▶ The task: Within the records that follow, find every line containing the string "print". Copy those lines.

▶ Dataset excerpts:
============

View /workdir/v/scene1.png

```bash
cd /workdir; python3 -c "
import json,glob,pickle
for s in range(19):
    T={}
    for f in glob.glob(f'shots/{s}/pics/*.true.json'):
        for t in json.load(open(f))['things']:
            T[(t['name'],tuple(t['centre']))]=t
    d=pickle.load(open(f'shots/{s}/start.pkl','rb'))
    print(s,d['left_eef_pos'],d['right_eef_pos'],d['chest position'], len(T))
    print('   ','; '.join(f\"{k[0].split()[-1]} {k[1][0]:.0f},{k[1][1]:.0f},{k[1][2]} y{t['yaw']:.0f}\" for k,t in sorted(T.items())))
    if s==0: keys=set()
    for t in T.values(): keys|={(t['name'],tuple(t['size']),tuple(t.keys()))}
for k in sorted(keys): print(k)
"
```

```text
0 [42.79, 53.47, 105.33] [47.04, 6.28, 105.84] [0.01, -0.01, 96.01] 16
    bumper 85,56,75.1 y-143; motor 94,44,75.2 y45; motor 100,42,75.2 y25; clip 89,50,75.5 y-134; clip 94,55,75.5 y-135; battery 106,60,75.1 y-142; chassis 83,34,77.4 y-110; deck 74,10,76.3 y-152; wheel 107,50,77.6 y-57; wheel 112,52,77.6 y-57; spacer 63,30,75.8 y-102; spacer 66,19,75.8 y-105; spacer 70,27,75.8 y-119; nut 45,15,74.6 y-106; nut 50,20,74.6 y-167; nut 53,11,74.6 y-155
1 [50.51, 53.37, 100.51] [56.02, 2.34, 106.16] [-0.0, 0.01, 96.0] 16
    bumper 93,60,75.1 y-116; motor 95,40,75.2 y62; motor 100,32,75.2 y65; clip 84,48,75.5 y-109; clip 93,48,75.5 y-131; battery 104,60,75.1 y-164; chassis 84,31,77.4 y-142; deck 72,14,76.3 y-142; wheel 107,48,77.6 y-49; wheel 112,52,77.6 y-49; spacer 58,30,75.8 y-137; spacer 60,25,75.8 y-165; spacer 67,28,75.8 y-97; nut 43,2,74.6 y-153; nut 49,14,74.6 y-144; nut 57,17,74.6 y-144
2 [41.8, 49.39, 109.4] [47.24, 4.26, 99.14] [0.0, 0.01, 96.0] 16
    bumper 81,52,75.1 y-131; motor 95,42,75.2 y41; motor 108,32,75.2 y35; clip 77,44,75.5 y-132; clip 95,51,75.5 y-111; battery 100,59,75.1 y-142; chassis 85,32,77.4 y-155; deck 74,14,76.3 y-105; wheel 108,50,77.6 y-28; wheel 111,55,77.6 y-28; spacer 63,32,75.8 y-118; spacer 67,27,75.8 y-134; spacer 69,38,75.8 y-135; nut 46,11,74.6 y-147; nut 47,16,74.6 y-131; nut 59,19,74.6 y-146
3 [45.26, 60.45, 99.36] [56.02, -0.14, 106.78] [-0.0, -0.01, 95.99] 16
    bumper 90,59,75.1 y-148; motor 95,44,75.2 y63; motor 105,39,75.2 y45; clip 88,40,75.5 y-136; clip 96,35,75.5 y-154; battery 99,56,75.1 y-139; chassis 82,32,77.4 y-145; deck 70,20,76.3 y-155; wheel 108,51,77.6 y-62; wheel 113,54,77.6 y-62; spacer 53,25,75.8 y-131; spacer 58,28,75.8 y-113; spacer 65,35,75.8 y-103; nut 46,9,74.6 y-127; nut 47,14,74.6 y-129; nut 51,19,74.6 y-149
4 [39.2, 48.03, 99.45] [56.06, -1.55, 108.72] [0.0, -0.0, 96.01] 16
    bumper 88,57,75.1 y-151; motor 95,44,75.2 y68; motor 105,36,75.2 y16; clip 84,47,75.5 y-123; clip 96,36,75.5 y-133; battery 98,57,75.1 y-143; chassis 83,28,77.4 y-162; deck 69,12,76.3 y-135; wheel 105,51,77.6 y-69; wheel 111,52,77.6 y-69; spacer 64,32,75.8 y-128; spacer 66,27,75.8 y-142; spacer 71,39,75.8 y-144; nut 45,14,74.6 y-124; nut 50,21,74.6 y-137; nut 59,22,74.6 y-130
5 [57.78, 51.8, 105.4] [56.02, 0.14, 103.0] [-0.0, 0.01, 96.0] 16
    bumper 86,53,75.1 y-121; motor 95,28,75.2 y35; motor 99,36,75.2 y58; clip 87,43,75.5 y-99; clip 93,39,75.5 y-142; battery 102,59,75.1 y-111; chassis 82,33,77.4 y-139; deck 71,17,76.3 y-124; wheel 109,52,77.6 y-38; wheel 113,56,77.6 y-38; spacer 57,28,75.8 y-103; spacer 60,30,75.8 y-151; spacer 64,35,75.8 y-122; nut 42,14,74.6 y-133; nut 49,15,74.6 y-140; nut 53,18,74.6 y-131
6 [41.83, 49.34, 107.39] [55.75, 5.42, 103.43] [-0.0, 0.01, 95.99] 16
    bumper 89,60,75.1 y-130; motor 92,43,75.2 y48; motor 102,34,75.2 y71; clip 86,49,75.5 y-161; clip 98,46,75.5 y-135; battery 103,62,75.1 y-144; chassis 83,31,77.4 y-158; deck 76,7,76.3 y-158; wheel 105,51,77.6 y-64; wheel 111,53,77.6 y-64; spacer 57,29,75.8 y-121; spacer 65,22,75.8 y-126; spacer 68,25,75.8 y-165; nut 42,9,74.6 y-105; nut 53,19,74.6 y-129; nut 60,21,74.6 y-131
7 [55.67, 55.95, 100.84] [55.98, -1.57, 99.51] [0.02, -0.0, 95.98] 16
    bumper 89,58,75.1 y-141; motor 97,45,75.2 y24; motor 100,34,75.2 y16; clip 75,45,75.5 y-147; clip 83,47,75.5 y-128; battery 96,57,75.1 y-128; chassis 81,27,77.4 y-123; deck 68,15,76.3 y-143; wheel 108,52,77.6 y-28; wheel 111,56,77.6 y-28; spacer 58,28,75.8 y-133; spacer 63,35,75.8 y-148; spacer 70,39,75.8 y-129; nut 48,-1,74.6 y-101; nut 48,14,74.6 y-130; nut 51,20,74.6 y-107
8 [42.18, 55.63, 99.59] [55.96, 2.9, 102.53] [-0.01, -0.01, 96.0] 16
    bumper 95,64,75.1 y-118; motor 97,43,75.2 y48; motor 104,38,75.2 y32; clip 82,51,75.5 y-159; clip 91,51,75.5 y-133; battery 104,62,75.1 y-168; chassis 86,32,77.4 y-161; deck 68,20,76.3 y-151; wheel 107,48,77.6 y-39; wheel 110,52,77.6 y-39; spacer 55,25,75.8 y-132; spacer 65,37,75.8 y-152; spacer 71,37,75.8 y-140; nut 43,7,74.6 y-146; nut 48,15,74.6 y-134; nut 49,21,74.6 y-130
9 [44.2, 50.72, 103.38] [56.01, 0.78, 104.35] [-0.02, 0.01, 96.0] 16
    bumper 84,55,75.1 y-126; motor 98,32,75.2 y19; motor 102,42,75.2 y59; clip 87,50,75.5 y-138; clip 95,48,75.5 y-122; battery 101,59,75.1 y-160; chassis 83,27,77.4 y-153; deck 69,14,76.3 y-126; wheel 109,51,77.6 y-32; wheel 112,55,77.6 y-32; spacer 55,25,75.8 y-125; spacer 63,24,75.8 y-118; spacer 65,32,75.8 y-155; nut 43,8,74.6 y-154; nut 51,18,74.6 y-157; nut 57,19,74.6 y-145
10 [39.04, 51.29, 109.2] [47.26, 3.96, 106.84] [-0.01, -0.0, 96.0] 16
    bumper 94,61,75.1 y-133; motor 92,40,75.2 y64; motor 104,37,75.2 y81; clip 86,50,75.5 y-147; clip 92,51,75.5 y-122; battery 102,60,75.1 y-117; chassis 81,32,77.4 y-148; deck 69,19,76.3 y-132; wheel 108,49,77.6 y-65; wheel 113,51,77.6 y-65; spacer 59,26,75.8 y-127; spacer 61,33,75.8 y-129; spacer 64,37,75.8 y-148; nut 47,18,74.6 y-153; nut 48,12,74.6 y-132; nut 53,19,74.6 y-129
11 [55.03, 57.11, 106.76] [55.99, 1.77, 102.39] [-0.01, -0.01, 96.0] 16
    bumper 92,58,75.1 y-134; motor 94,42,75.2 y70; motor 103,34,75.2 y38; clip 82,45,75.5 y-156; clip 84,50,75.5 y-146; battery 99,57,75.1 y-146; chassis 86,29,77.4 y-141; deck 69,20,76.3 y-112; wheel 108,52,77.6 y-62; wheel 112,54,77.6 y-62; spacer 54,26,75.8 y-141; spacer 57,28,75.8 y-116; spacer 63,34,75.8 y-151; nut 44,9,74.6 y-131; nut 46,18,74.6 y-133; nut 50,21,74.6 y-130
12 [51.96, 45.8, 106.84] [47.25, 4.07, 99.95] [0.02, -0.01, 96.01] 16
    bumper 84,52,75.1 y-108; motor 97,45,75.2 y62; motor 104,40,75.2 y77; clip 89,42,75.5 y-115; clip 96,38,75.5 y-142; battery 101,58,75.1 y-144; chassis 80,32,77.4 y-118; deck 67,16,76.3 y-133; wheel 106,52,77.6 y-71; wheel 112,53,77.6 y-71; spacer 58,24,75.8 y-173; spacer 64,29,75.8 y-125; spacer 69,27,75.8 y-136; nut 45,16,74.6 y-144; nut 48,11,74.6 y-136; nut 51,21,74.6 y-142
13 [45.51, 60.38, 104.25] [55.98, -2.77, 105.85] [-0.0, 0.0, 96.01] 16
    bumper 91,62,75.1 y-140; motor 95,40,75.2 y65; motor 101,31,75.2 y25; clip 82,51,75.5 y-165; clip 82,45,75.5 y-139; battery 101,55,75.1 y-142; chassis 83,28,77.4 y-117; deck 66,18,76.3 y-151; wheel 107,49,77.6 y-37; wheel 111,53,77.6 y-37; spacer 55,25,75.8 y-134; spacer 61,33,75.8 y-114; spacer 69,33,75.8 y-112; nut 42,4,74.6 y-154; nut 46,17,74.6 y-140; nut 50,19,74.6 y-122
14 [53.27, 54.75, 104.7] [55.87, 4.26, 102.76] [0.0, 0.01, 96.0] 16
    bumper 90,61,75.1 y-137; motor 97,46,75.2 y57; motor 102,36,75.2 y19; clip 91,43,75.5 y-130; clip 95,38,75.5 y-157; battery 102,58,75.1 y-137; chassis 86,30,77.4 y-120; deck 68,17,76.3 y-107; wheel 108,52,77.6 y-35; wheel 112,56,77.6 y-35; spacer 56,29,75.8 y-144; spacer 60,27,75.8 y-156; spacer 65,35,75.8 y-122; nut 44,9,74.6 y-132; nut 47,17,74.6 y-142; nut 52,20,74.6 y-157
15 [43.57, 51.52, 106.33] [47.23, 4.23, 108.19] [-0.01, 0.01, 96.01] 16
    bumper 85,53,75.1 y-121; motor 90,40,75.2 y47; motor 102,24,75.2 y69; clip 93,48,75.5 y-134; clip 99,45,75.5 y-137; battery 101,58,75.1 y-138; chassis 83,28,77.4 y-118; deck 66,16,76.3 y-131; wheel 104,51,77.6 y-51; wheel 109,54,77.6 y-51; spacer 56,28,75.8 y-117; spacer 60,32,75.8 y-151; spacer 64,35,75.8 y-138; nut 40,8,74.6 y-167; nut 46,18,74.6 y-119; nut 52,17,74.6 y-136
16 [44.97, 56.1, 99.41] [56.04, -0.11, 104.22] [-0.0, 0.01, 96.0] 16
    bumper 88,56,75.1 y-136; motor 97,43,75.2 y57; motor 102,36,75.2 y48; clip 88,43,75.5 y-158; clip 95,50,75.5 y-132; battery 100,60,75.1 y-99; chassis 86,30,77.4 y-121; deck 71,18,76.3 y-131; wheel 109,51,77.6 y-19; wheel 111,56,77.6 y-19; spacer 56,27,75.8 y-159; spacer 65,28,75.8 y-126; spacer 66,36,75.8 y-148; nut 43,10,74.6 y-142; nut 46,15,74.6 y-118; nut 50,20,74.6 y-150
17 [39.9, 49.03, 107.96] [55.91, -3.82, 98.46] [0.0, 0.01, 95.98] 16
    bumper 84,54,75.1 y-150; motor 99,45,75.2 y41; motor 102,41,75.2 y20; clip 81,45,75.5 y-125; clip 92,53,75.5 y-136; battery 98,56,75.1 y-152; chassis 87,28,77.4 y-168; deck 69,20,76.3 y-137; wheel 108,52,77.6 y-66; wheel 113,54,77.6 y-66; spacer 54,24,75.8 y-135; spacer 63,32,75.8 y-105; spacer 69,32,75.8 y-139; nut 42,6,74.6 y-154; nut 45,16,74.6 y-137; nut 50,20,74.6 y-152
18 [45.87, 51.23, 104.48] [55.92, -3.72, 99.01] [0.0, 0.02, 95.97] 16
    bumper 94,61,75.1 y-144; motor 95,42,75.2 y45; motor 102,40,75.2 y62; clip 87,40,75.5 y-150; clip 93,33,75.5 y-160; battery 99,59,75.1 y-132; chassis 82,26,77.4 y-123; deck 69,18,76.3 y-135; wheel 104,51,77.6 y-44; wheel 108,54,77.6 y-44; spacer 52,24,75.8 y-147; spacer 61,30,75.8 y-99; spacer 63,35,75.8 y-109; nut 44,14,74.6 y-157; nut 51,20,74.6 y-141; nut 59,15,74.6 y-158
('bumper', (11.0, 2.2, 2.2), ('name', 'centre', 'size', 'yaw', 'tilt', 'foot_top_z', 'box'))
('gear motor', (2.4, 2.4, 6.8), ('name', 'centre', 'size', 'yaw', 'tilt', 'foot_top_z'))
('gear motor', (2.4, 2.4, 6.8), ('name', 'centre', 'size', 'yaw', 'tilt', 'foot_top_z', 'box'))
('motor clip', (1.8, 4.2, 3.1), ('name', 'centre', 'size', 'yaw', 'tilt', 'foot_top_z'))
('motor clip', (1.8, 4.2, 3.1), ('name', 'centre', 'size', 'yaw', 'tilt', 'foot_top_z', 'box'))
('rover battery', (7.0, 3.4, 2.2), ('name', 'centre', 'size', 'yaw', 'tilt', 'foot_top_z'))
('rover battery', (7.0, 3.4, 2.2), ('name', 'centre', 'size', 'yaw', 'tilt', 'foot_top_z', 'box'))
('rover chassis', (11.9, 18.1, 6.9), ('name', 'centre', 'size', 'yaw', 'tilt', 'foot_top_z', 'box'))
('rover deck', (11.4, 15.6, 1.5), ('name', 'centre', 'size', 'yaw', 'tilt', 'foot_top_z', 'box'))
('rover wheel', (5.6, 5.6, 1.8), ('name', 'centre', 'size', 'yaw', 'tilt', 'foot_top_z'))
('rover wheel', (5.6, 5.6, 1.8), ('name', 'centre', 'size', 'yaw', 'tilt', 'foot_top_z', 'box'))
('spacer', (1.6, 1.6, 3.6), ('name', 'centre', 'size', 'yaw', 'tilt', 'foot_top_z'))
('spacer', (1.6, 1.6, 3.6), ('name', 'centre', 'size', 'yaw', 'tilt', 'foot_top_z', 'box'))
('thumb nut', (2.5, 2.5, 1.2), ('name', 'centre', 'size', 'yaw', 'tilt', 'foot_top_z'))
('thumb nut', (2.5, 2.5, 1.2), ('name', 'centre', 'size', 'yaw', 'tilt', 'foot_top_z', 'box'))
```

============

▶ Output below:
    print(s,d['left_eef_pos'],d['right_eef_pos'],d['chest position'], len(T))
    print('   ','; '.join(f\"{k[0].split()[-1]} {k[1][0]:.0f},{k[1][1]:.0f},{k[1][2]} y{t['yaw']:.0f}\" for k,t in sorted(T.items())))
for k in sorted(keys): print(k)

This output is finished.